A centralized Go package manages all CA analyzer events:

- **Project**: [gitlab-org/security-products/analyzers/events](https://gitlab.com/gitlab-org/security-products/analyzers/events)

- **Purpose**: Single source of truth for event definitions

- **Reusability**: Shared between Gemnasium and DS analyzer

- **Maintainability**: Centralized event definitions reduce duplication

## Design Decisions

### 1. Observability Data in Security Reports vs. Separate Artifacts

**Decision**: Embed observability data directly in the security report rather than creating separate artifacts

**Pros**:

- Keeps related data together in one place

- Builds on existing security report infrastructure and the ingestion logic that defines how events are defined, processed and stored in Snowflake.

- Single artifact to manage and store

**Cons**:

- Slightly increases security report size

- Binds metrics to the report

- Requires additional work to collect data when the analyzer fails

### 2. Multiple Events vs. Single Monolithic Event

**Decision**: Create separate events for different data types (scan, SBOM, SR, features) rather than a single event containing all data

**Pros**:

- Reduces fields per event, improving query efficiency in Snowflake. We try to avoid using custom event fields. 

- Allows independent scaling of different event types

- Easier to add new event types without modifying existing ones

- Better separation of concerns

**Cons**:

- Requires joining events using scan_uuid

- More events generated per scan

### 3. Event Data Storage: Fast Columns vs. JSON Extra Field

**Decision**: Store important filtering/joining data in property/label/value columns; Avoid as much as possible storing additional data in the extra JSON field

**Fast Columns** Every event is based on a base event class that contains three fields: 

- `property`: CA uses this field always for the scan_uuid (for joining related events)

- `label`: CA uses it for data like analyzer version, PURL type

- `value`: component count, execution time, vulnerability count

**Extra Field**: Events can include additional fields, which are stored in a jsonb column. Querying these extra fields is more resource-intensive than querying standard columns.

**Pros**:

- Fast filtering and joining on important dimensions

- Flexible for additional metrics without schema changes

**Cons**:

- Requires careful planning of what goes where

### 4. Centralized Event Registry vs. Distributed Event Definitions

**Decision**: Create a centralized Go package for all CA analyzer events

**Package**: [gitlab-org/security-products/analyzers/events](https://gitlab.com/gitlab-org/security-products/analyzers/events)

**Pros**:

- Single source of truth for event definitions

- Easier to discover available events

- Reduces duplication between analyzers

- Could facilitates reuse across AST groups

- Simplifies event versioning and changes

**Cons**:

- Adds complexity: changes require updates in 2 projects (event registry + analyzer)

- Adds a dependency between projects

### 5. Gemnasium Flavor Differentiation

**Decision**: Distinguish between the 3 Gemnasium flavors directly in the event names.

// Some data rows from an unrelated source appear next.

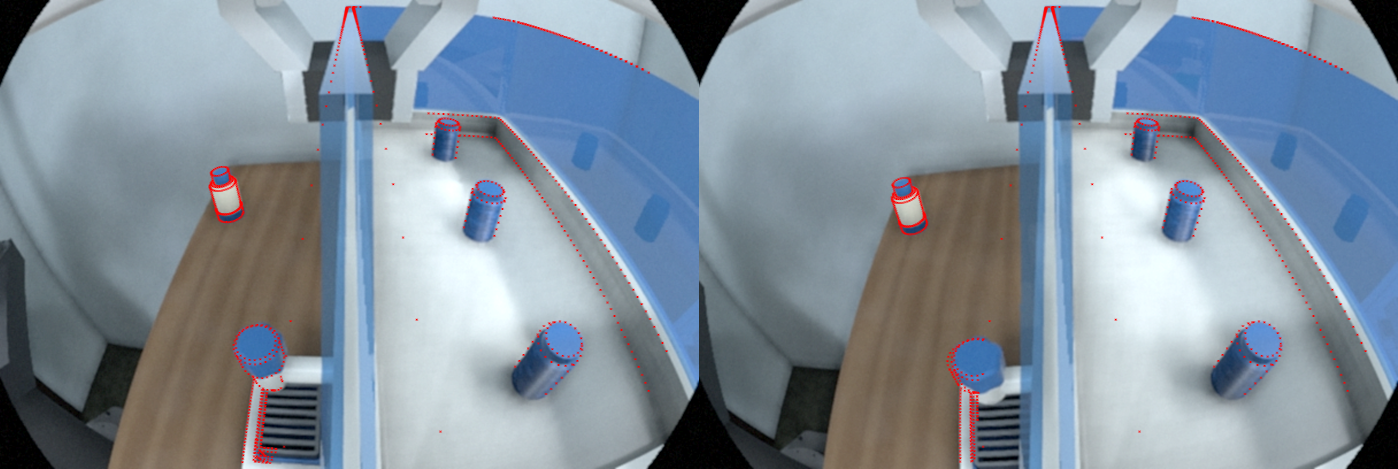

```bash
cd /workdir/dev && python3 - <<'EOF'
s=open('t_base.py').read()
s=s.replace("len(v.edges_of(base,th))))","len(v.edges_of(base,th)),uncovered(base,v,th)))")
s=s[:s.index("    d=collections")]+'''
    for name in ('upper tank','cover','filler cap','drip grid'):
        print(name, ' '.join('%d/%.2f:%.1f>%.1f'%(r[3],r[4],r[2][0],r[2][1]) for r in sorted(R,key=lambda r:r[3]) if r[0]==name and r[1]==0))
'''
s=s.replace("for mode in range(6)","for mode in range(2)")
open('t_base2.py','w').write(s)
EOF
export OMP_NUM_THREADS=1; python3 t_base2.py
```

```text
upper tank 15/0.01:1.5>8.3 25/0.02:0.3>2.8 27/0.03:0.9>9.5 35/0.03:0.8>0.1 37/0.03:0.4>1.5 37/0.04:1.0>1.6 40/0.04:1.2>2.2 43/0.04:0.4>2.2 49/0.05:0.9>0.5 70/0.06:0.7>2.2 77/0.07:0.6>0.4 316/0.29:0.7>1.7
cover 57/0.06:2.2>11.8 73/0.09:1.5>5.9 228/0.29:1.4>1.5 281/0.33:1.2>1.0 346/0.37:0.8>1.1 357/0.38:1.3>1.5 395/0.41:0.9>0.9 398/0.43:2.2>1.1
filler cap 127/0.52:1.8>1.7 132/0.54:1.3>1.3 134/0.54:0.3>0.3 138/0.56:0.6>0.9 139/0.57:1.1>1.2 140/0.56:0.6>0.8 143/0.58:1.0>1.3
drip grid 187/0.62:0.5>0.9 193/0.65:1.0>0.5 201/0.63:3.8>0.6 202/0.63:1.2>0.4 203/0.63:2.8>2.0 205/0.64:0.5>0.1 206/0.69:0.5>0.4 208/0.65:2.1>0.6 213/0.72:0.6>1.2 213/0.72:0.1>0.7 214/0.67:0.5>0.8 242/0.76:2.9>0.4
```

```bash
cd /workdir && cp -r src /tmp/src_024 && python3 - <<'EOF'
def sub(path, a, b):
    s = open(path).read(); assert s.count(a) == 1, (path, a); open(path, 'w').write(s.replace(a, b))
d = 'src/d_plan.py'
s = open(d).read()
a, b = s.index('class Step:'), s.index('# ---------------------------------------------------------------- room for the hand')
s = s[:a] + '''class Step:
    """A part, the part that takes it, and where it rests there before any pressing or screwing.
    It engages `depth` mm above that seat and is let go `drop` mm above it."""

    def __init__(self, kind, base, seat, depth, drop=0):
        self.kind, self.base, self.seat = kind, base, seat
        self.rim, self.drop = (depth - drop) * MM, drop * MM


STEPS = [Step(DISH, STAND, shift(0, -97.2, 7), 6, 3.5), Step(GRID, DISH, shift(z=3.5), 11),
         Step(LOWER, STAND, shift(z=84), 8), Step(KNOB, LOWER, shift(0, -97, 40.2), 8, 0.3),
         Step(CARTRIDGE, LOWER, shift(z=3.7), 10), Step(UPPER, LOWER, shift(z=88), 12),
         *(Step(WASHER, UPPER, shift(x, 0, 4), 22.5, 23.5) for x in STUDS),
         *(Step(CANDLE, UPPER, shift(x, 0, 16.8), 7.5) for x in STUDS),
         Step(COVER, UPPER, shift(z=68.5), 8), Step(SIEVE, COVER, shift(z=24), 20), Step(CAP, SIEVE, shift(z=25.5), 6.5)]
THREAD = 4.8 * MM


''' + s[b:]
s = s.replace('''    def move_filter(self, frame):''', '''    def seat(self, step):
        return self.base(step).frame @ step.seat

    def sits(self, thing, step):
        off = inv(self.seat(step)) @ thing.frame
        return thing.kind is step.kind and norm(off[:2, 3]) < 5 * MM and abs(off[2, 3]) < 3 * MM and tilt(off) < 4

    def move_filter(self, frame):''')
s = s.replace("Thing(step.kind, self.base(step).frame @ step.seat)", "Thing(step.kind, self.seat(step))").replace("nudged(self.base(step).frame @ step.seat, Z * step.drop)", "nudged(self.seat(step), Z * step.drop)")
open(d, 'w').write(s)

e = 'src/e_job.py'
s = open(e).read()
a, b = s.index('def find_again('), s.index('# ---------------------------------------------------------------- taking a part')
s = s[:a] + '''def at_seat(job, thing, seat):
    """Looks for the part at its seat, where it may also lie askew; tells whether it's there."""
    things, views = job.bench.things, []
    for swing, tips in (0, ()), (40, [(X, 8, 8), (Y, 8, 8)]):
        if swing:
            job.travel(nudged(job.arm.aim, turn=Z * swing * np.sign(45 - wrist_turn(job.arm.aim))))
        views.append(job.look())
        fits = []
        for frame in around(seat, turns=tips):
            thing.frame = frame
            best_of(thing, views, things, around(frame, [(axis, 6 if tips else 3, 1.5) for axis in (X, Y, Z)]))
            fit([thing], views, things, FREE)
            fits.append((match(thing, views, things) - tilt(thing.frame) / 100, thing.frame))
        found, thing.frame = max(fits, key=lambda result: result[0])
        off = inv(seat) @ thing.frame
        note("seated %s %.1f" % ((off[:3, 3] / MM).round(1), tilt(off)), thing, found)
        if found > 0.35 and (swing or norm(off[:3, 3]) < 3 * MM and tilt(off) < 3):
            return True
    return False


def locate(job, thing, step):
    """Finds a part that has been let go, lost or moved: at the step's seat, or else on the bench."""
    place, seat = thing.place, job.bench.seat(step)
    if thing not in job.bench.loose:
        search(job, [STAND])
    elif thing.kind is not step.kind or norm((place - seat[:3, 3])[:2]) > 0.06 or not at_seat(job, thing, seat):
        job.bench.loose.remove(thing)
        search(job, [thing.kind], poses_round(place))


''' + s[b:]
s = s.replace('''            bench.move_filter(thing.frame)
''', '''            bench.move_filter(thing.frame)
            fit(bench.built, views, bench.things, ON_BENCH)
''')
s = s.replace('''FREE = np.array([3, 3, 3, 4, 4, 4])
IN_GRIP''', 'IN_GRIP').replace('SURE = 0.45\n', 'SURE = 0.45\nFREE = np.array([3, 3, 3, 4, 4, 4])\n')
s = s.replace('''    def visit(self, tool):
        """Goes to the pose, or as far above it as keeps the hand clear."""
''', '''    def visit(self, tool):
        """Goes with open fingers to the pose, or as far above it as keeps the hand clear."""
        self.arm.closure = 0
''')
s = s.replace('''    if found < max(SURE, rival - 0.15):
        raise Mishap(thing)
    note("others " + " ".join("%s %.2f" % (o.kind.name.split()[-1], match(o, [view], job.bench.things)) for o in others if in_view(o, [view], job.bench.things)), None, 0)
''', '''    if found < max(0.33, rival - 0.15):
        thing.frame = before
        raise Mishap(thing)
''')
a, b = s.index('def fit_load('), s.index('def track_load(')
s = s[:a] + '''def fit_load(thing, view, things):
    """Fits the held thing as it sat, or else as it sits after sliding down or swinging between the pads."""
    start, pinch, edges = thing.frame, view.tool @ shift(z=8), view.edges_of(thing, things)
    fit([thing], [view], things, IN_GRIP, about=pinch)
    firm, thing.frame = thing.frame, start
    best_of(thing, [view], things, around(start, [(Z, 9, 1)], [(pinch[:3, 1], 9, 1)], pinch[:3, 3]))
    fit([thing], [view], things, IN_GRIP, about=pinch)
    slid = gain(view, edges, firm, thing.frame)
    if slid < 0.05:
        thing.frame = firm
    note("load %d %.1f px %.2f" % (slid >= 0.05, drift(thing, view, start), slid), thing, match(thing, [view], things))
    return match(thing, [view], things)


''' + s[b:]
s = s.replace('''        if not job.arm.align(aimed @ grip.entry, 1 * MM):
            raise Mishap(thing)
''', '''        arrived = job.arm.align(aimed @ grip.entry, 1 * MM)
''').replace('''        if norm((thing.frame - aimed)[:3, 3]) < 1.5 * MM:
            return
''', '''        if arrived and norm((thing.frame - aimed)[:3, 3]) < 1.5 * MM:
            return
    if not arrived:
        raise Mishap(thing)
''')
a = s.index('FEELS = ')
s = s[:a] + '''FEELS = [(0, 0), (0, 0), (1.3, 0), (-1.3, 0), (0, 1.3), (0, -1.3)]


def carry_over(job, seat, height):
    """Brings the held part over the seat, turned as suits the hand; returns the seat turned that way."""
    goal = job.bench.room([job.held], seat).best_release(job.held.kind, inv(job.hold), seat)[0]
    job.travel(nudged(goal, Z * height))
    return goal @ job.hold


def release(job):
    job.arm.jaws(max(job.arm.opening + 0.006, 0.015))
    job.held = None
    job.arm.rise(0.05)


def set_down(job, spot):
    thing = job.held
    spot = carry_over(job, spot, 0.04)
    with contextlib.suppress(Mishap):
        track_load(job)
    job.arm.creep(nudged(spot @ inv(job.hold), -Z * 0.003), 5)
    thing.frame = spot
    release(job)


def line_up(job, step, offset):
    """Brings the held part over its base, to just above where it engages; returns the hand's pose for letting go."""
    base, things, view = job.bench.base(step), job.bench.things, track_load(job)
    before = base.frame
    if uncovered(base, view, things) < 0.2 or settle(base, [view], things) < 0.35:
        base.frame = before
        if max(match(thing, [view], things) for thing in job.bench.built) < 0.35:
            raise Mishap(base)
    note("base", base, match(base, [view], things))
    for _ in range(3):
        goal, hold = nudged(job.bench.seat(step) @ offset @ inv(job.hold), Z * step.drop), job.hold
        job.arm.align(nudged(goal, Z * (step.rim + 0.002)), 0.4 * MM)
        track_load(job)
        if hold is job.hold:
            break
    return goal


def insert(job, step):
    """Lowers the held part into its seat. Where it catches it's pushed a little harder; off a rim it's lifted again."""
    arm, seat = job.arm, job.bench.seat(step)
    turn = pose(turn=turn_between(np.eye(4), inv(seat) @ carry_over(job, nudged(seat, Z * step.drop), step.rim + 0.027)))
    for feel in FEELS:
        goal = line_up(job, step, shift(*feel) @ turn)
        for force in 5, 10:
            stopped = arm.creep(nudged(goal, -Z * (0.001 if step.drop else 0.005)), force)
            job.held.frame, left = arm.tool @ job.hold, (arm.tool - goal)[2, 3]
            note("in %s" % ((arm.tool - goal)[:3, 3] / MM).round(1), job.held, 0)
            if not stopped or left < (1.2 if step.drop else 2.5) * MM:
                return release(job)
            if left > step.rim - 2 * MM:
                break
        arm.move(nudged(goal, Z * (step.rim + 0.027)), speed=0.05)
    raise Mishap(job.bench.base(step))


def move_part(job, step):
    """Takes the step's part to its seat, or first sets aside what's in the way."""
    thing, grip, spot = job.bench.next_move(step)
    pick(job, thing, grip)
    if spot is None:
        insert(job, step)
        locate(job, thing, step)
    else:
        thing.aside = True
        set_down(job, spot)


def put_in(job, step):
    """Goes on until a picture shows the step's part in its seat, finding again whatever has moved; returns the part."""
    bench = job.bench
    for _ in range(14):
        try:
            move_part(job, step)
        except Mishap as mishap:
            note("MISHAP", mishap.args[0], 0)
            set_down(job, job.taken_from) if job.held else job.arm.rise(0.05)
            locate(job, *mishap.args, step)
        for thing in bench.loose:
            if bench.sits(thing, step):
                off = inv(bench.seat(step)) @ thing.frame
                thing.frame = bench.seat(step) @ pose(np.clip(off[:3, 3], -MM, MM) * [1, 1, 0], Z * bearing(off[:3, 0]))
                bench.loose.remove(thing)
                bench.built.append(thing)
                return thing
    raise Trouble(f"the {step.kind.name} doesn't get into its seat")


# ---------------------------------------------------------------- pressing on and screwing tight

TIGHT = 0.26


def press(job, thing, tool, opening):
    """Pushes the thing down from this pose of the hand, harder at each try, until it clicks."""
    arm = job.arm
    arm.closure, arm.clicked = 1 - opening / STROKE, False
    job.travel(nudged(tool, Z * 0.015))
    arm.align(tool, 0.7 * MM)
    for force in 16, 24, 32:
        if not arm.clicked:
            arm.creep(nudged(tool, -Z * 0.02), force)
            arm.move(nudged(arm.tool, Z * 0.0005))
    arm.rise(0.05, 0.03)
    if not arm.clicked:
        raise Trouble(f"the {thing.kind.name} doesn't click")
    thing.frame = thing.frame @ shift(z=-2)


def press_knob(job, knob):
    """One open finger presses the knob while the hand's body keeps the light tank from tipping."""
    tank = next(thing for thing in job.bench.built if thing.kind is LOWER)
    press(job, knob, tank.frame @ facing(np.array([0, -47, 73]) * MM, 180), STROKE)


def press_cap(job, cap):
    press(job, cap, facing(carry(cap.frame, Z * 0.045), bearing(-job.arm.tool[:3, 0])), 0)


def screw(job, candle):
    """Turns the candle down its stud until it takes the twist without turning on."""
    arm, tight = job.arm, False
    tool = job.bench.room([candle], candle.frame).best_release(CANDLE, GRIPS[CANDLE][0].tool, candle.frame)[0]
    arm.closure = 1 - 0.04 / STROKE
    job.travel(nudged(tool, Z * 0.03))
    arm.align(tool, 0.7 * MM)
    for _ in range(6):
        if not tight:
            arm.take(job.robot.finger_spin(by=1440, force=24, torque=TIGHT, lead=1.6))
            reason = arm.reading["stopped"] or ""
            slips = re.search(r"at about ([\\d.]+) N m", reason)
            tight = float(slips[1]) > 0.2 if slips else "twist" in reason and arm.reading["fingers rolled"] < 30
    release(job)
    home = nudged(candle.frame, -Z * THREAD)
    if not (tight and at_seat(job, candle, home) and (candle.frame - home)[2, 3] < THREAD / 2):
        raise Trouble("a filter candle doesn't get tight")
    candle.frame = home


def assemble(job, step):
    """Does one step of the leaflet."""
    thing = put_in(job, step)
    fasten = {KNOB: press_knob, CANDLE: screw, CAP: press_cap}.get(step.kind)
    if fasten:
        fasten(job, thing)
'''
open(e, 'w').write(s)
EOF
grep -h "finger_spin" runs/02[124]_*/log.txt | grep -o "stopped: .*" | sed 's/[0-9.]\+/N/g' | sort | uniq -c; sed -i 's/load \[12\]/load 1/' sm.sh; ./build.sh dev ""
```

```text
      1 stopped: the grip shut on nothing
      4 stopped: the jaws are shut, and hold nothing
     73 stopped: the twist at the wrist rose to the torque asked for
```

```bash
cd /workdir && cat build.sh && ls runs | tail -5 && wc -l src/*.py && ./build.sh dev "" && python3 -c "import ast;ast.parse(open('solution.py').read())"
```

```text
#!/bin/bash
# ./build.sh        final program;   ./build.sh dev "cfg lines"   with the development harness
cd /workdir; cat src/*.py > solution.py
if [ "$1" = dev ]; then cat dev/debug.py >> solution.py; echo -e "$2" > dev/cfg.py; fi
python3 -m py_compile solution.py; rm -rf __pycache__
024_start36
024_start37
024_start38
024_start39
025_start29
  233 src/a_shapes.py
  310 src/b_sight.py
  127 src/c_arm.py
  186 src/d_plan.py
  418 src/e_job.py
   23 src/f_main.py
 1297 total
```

This eliminates the need for a separate field to indicate which Gemnasium flavor the data refers to—the information is encoded in the event name itself.

**Flavors**:

- `gemnasium`

- `gemnasium-maven`

- `gemnasium-python` 

**Implementation**: Store flavor information in event name

**Pros**:

- Optimize event storage

**Cons**:

- Requires tracking multiple analyzer variants

## Future work 

Future work includes:

- **Failure event tracking:** We need to modify analyzers to generate vulnerability reports even when scans fail. This will enable us to collect failure metrics and, more importantly, build a system for capturing warnings and errors that can be surfaced to users. This capability will be particularly valuable for organization administrators monitoring scan health across projects.

- **Extending event coverage:** Implement similar event tracking for Container Scanning and Operational Container Scanning.